Wednesday, March 31, 2010

Dispatch from the field_Tar Sands_ Garth Lenz

Alberta, Canada March 2010
Just got in last night and am just finishing an all-nighter editing about 2000 images. I knew I should go to bed but I went from shooting aerials in a small plane, landing, and then racing to catch my flight home, so I was anxious to get that material downloaded, backed up, and then have a look at it. No chance staying warm on this shoot. I flew in minus 23 yesterday shooting aerials. I hate to think what the wind chill was with the window open. After just a minute or so, you start to loose feeling in your hands and face, even with gloves on. As a result. My face and hands are cracked and red, low level frost nip I suppose. However I have some images I am happy with for compensation.

It is a different feeling being there with snow and ice and frigid temperatures. The cold weather really makes the smoke from the upgraders and the stream off the tailings ponds much more impressive, giving more of an apocalyptic, Mordor-like feeling. From the ground you feel like you are in some frozen gulag forced labour camp, or some dead planet from a science fiction movie where convicts are forced to labour. Of course, neither of these comparisons is really much of a stretch. As the biggest industrial project in the history of the earth, and the most environmentally damaging and toxic one, the Tar Sands aren’t exactly teeming with life at the best of times. However, at this time of year, they seem particularly lifeless and bleak.

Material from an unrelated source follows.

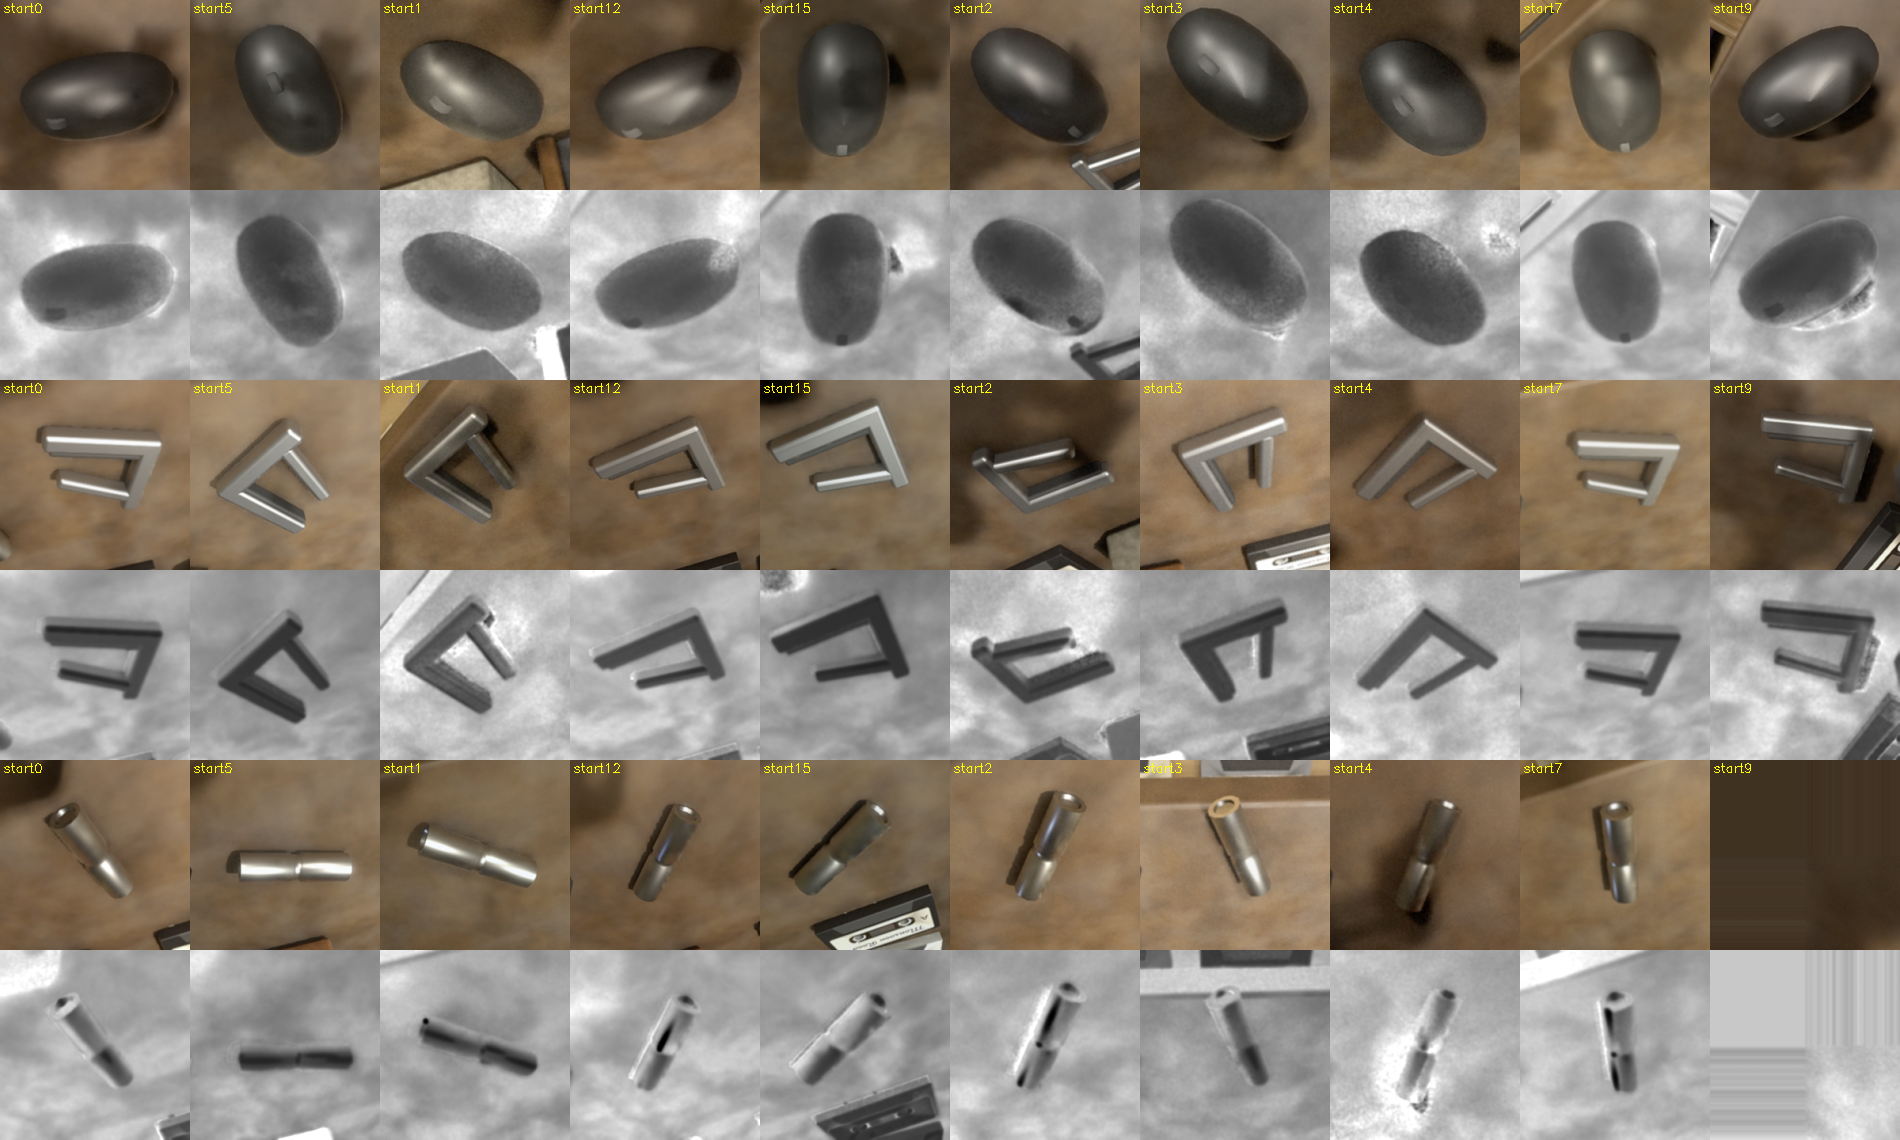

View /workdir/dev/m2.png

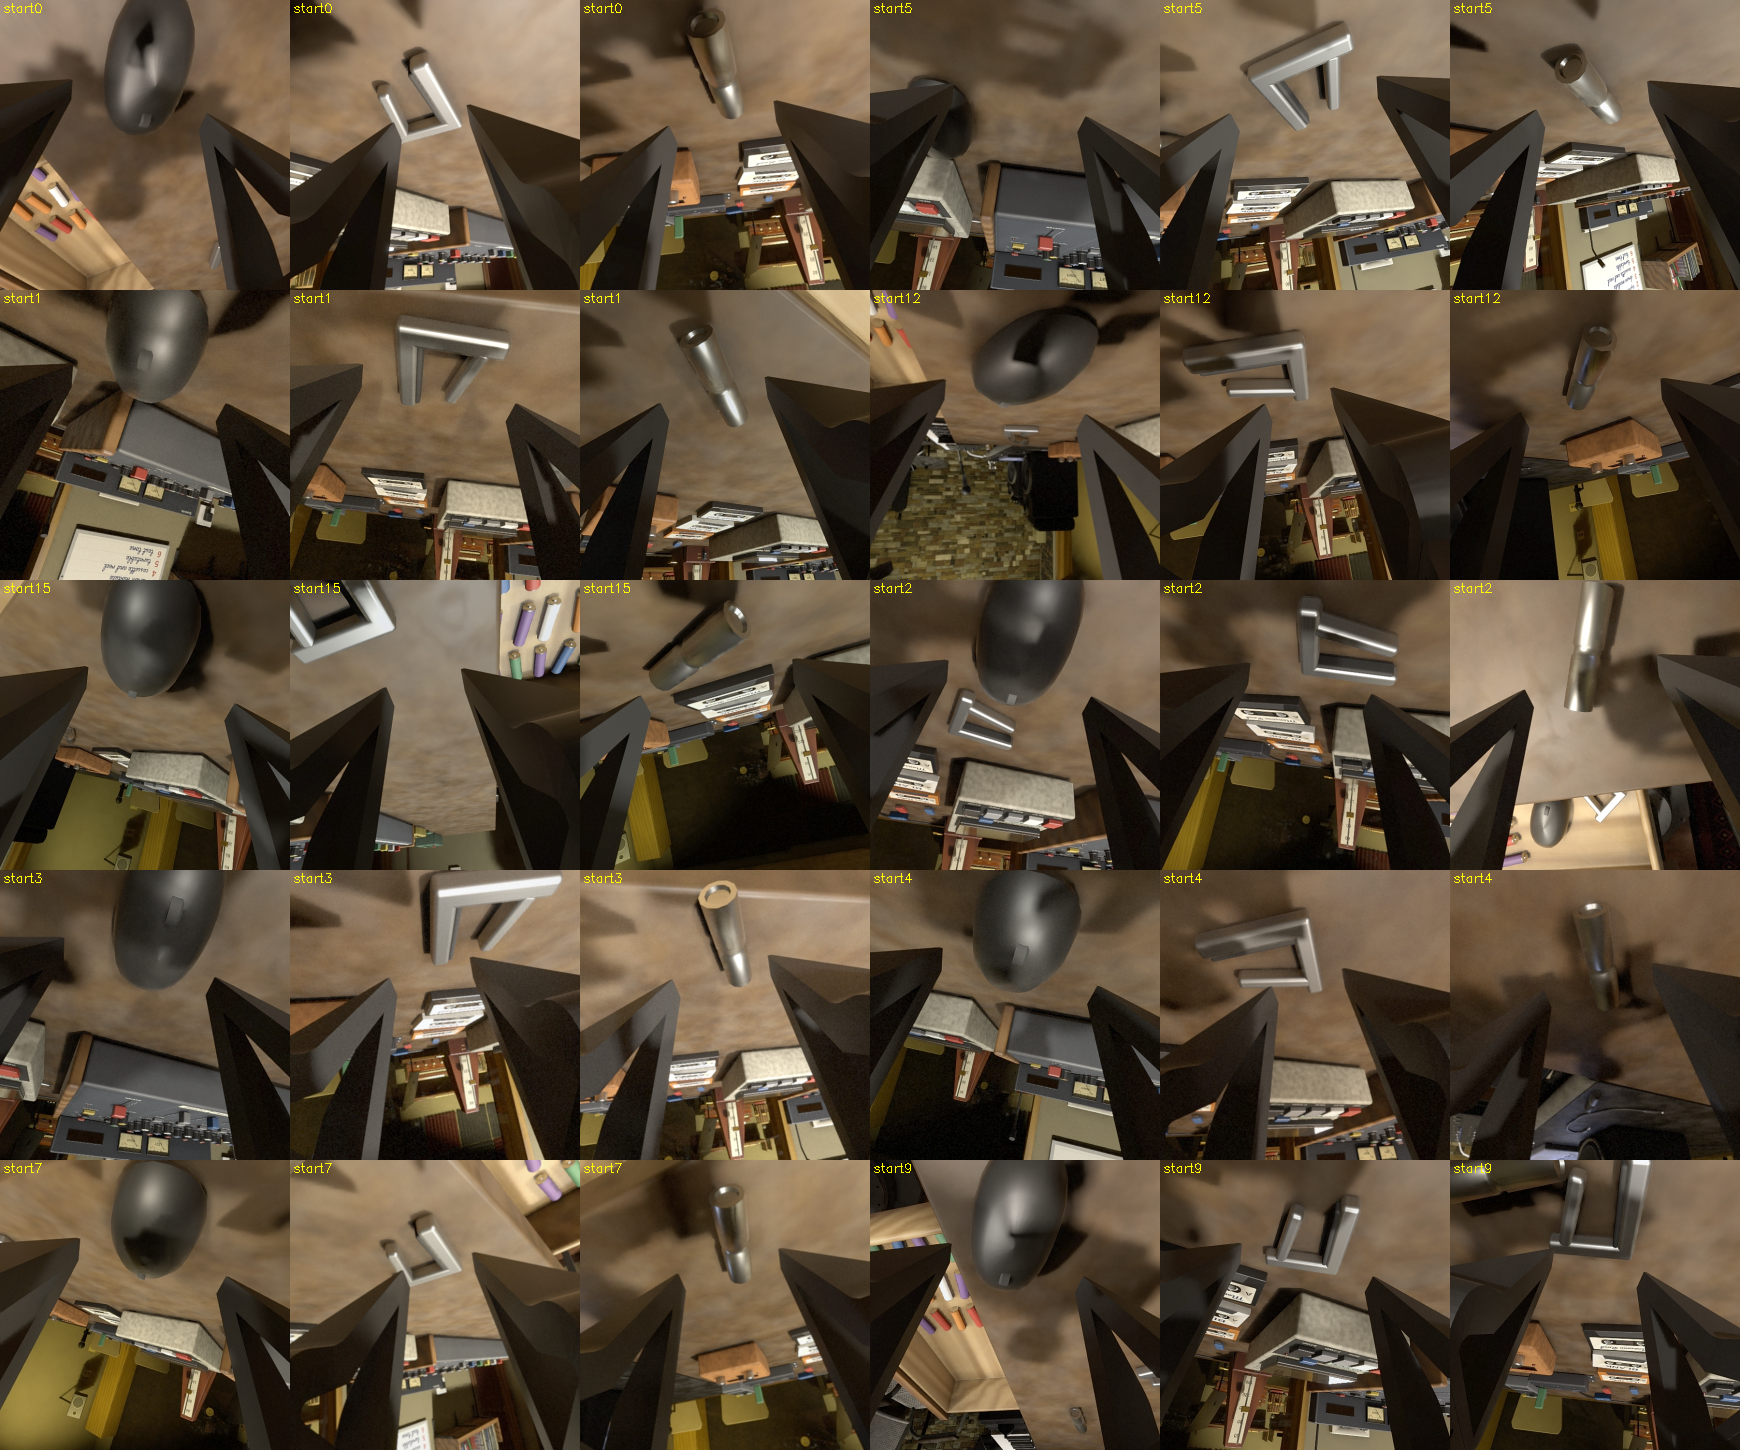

It is easy to forget that just a few years ago, most of this was still intact boreal forest and wetlands. The breeding habitat for almost half the bird species found in North America, home to bison, woodland caribou, grizzly, wolves, and many other of North America’s most iconic and threatened species. This land was also part of the planet’s greatest terrestrial carbon sink. For the companies mining this land for bitumen – which is what the material found under this land is – these forests and wetlands are “overburden”, to be cut, dredged, and dug up. It is ironic the the planets greatest carbon sink is being destroyed in order to produce oil from the tar sands, a process that produces more carbon, and consumes more energy and water, than any other oil recovery and refining process. Proposed expansion of the Tsar Sands would see the possible quintupling of production within as little as two decades. This would result in the intense industrialization of an area the size of Florida.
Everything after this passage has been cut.